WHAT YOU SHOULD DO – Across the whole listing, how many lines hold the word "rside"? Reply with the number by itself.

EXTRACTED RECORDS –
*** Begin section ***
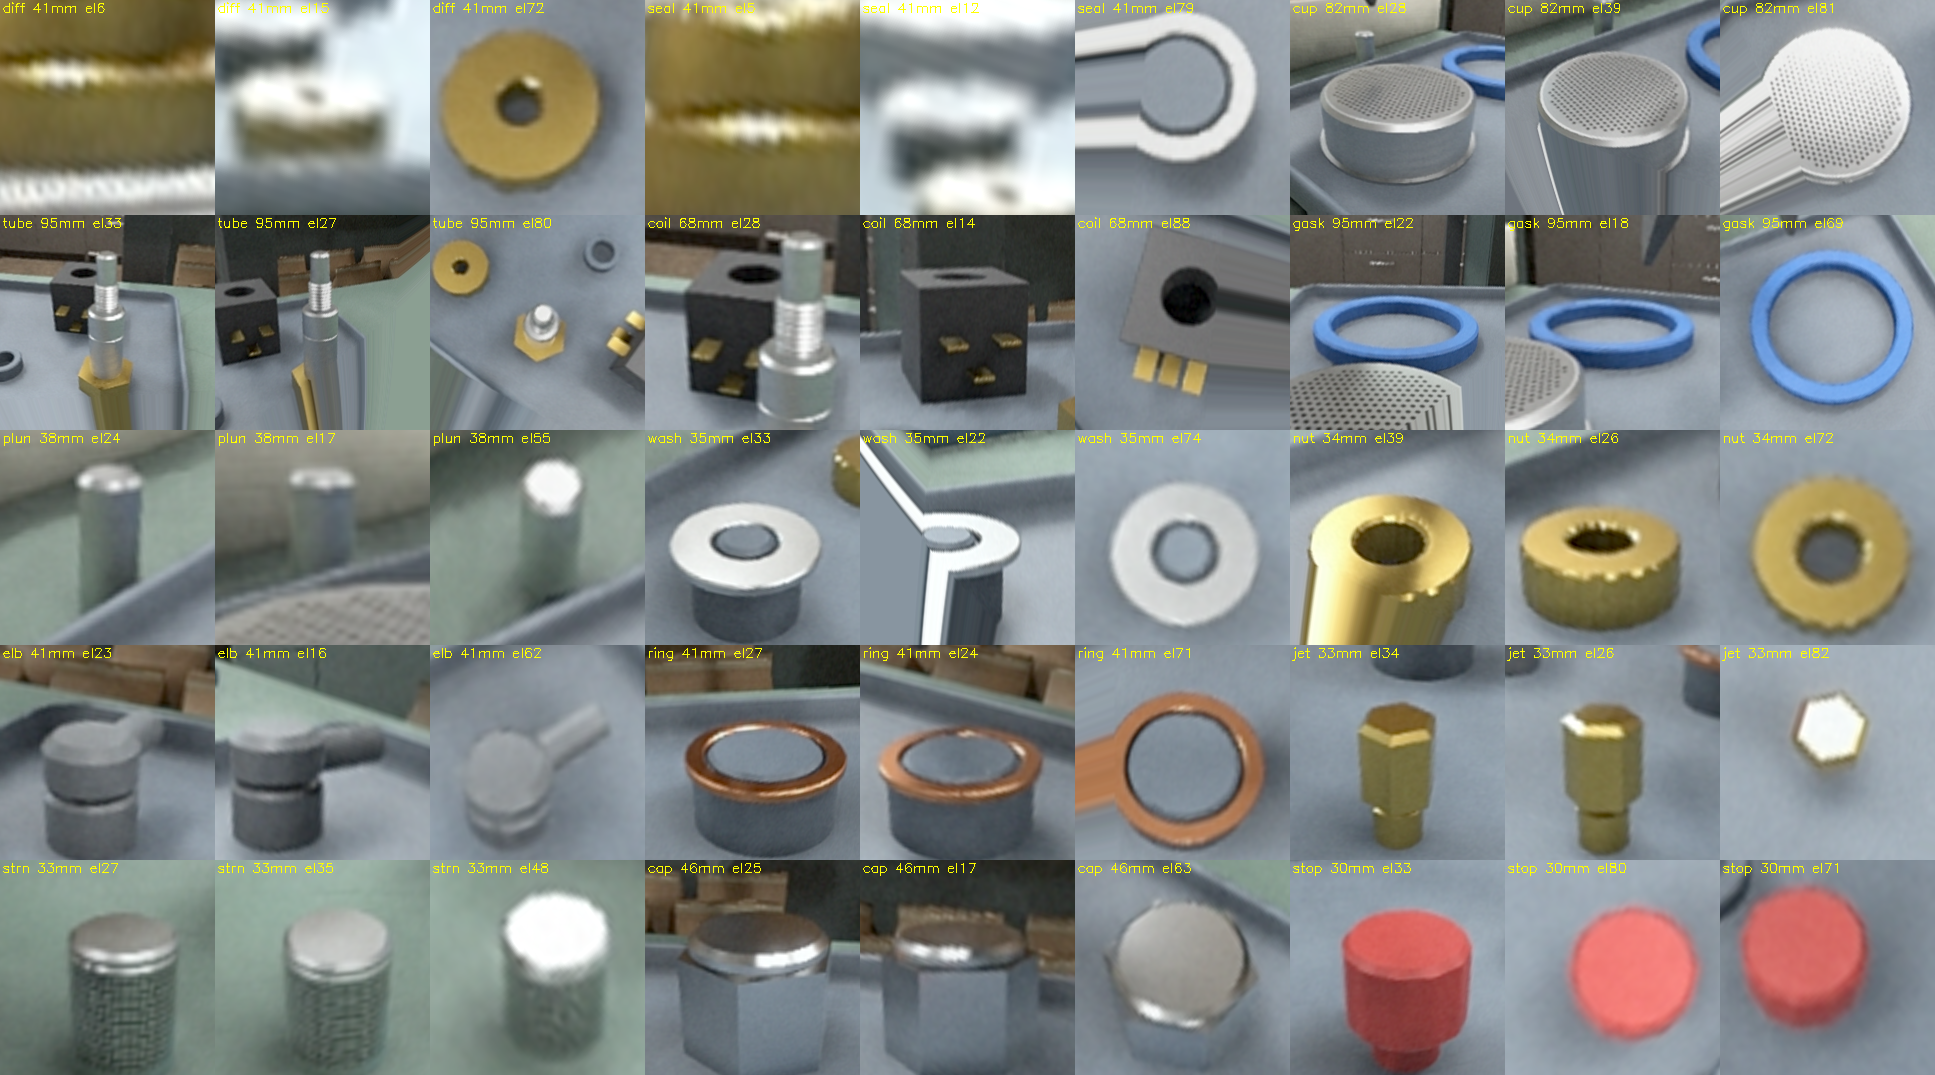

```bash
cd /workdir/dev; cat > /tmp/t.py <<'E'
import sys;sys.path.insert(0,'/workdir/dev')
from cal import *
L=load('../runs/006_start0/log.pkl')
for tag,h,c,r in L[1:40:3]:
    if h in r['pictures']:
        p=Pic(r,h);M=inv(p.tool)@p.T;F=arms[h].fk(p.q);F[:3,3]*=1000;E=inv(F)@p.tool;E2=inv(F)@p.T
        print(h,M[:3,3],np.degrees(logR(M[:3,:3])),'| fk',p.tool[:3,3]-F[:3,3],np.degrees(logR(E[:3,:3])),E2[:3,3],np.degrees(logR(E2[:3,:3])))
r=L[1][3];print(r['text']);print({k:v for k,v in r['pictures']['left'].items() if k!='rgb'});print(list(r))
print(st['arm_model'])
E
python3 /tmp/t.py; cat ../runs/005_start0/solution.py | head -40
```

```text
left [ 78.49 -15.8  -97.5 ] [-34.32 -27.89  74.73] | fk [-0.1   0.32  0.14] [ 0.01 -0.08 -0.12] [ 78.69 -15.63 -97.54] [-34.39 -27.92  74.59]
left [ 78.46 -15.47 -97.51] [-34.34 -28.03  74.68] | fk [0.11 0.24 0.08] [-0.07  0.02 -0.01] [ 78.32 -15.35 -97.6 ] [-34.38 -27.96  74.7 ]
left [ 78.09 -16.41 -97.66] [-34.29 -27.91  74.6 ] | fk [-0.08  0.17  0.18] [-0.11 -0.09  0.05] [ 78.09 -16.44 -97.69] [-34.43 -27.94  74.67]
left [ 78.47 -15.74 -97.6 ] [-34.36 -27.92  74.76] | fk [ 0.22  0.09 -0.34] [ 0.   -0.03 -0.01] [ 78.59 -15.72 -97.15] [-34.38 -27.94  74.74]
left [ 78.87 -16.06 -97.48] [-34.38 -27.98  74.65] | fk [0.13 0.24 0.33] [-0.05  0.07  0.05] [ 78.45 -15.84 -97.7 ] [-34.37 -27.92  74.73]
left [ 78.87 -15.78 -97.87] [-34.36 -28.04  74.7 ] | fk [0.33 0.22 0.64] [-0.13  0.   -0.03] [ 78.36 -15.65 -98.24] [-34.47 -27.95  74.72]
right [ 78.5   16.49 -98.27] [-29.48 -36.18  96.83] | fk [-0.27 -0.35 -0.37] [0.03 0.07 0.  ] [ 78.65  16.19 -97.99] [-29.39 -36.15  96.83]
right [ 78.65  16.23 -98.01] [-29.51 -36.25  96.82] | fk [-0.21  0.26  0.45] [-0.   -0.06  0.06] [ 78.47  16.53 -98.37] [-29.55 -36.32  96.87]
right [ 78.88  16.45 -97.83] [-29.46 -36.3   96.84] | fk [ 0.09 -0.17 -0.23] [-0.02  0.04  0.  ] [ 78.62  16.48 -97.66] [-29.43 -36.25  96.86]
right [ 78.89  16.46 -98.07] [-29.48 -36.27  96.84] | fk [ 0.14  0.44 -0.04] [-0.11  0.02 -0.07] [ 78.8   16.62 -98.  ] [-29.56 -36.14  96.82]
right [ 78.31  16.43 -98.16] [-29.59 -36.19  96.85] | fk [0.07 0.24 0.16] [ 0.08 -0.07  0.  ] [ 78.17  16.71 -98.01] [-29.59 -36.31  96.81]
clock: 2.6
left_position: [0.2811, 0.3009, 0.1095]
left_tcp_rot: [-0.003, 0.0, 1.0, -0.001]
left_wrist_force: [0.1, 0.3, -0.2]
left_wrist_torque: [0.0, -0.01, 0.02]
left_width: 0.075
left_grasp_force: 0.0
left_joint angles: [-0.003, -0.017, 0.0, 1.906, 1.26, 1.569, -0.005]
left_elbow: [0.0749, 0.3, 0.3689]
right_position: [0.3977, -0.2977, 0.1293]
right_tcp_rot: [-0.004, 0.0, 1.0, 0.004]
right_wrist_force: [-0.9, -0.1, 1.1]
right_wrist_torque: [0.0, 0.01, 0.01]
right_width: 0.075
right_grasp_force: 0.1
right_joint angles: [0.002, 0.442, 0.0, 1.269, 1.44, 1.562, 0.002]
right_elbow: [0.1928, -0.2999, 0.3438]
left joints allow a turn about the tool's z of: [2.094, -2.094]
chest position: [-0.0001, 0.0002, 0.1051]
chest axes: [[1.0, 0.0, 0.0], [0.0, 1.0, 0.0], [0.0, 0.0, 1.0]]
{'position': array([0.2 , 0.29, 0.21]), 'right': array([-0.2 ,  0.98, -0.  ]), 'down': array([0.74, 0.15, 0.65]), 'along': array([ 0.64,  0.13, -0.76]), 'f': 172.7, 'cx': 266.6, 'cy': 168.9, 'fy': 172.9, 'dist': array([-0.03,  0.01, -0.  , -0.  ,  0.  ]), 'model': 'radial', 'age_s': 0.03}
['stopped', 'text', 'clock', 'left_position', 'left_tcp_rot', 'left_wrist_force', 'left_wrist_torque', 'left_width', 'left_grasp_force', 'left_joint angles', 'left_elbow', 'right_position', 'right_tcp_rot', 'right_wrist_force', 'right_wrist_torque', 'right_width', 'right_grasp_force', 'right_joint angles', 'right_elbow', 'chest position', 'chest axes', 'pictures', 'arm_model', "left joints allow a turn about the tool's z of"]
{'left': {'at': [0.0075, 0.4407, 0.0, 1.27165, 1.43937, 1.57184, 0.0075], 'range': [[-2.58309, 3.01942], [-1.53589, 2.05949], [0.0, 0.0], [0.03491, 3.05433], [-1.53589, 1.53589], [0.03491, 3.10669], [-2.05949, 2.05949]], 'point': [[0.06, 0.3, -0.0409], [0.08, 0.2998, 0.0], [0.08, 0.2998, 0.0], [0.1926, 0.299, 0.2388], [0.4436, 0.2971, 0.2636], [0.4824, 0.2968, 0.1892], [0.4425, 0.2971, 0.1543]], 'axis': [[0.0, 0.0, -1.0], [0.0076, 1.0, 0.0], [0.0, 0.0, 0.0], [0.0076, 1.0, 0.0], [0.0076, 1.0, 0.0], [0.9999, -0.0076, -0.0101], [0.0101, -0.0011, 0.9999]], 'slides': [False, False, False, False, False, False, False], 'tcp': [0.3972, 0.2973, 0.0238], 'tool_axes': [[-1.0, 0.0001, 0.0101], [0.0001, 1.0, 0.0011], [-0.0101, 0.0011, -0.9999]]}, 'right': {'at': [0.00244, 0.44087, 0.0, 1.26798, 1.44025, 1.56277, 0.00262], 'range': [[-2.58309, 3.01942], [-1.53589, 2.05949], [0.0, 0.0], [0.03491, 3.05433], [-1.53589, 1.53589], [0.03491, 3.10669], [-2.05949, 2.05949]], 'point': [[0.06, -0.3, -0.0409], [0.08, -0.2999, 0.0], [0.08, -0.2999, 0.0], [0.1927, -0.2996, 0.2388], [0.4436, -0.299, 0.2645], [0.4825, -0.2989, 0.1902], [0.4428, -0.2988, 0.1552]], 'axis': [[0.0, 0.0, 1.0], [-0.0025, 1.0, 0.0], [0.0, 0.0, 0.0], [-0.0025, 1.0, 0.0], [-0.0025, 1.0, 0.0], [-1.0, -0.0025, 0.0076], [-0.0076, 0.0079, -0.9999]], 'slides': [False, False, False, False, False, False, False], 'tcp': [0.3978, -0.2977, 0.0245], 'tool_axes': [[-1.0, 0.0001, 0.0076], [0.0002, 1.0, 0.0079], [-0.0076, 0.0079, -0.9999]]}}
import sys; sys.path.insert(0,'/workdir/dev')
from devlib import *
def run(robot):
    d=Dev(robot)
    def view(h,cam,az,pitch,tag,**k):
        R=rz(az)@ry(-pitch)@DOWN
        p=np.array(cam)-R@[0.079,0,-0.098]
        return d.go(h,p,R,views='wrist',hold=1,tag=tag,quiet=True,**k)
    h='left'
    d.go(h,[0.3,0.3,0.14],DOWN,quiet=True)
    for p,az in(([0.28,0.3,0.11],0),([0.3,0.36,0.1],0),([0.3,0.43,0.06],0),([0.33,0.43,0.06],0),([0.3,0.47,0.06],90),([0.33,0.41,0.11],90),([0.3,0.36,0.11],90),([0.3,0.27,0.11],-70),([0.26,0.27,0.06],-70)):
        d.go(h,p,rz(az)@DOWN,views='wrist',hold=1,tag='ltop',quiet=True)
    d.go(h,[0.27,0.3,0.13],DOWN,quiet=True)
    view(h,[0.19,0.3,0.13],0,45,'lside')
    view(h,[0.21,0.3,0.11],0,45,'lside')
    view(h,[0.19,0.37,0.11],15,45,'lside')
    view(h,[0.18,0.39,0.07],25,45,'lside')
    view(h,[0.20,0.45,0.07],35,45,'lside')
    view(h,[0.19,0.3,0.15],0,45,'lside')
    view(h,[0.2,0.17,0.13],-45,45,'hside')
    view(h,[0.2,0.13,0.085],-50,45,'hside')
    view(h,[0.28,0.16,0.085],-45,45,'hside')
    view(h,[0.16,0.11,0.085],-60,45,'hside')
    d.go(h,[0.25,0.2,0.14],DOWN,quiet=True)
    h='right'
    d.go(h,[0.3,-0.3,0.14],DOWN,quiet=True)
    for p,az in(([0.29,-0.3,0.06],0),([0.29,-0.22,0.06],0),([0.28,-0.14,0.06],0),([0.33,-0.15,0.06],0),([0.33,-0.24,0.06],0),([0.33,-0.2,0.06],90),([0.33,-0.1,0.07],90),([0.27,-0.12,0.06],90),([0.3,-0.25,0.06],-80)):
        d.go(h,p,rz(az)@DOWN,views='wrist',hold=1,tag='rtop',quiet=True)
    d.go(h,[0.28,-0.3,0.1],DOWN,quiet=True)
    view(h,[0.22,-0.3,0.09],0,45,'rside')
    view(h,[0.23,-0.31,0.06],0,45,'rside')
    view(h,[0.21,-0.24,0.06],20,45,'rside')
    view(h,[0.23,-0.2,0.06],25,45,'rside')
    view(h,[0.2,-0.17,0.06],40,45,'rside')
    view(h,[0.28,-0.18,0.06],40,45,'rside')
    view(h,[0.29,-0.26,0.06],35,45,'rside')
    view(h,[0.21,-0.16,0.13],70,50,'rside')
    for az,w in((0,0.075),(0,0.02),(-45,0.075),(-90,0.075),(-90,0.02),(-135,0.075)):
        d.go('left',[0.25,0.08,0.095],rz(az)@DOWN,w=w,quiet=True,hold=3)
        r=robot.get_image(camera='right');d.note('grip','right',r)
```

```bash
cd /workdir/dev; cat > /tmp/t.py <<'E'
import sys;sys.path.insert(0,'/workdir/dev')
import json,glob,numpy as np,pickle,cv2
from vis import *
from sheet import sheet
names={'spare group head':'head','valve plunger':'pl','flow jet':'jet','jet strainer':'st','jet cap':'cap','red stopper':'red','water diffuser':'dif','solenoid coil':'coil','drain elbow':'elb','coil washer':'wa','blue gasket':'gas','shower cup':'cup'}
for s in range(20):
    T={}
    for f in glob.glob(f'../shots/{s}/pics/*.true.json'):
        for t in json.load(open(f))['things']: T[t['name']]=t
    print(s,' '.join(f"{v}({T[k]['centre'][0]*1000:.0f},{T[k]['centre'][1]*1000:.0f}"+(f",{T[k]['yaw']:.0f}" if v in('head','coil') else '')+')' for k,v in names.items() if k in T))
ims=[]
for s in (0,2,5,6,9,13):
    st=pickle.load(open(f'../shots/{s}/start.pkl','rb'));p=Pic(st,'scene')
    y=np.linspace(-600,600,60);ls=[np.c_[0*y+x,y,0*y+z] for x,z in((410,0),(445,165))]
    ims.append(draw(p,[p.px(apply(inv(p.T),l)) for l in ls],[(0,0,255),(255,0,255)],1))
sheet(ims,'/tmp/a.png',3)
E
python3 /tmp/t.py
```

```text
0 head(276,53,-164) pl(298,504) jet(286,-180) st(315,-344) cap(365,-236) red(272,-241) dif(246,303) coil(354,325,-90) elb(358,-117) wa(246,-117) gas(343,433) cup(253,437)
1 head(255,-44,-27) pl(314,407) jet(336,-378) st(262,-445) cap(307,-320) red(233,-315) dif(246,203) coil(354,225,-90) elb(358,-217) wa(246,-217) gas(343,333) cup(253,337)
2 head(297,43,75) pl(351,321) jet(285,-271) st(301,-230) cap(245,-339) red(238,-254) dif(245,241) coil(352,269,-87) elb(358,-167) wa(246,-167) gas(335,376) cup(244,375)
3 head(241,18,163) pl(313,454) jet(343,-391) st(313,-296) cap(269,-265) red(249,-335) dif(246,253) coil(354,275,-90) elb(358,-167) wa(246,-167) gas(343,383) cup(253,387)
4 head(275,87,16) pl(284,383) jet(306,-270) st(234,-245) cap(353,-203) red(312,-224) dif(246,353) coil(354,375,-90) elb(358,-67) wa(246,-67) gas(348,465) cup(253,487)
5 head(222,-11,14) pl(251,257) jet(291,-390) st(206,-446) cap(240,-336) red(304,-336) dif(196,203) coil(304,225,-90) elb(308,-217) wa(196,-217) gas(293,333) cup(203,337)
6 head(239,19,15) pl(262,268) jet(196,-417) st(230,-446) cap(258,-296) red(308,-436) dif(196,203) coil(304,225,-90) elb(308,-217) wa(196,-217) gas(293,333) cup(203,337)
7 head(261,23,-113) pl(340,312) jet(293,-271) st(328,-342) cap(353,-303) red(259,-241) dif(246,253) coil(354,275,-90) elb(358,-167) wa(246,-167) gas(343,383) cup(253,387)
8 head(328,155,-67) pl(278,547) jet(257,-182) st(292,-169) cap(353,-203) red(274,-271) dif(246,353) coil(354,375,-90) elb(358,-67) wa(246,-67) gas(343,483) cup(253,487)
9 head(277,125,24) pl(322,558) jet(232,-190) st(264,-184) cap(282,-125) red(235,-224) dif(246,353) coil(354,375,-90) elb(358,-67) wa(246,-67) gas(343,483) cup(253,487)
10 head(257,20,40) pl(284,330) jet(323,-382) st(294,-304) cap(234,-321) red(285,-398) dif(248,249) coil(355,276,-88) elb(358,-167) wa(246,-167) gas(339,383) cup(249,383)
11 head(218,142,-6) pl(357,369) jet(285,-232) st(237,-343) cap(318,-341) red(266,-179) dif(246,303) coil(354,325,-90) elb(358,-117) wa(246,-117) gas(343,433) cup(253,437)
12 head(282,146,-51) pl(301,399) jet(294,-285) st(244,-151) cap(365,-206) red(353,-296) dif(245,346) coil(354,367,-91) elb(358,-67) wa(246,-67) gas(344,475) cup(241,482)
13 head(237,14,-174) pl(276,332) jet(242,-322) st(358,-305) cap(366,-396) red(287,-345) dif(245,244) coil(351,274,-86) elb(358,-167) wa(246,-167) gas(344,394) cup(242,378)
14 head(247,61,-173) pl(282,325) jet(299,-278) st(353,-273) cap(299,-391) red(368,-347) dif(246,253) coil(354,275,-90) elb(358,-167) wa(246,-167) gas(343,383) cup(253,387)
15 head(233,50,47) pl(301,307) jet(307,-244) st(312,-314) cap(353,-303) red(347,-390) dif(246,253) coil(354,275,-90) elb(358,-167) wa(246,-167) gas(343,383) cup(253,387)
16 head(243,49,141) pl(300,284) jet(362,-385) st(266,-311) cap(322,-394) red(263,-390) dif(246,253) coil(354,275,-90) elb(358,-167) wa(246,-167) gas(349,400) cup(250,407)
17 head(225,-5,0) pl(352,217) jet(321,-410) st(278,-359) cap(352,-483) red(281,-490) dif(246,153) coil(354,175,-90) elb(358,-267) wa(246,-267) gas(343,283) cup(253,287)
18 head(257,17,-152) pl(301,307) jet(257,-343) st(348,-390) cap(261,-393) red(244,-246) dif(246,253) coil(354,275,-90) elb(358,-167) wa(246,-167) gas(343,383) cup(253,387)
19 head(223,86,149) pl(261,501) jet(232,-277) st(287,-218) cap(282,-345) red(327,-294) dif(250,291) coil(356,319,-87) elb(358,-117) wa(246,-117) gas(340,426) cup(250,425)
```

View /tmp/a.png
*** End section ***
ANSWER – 8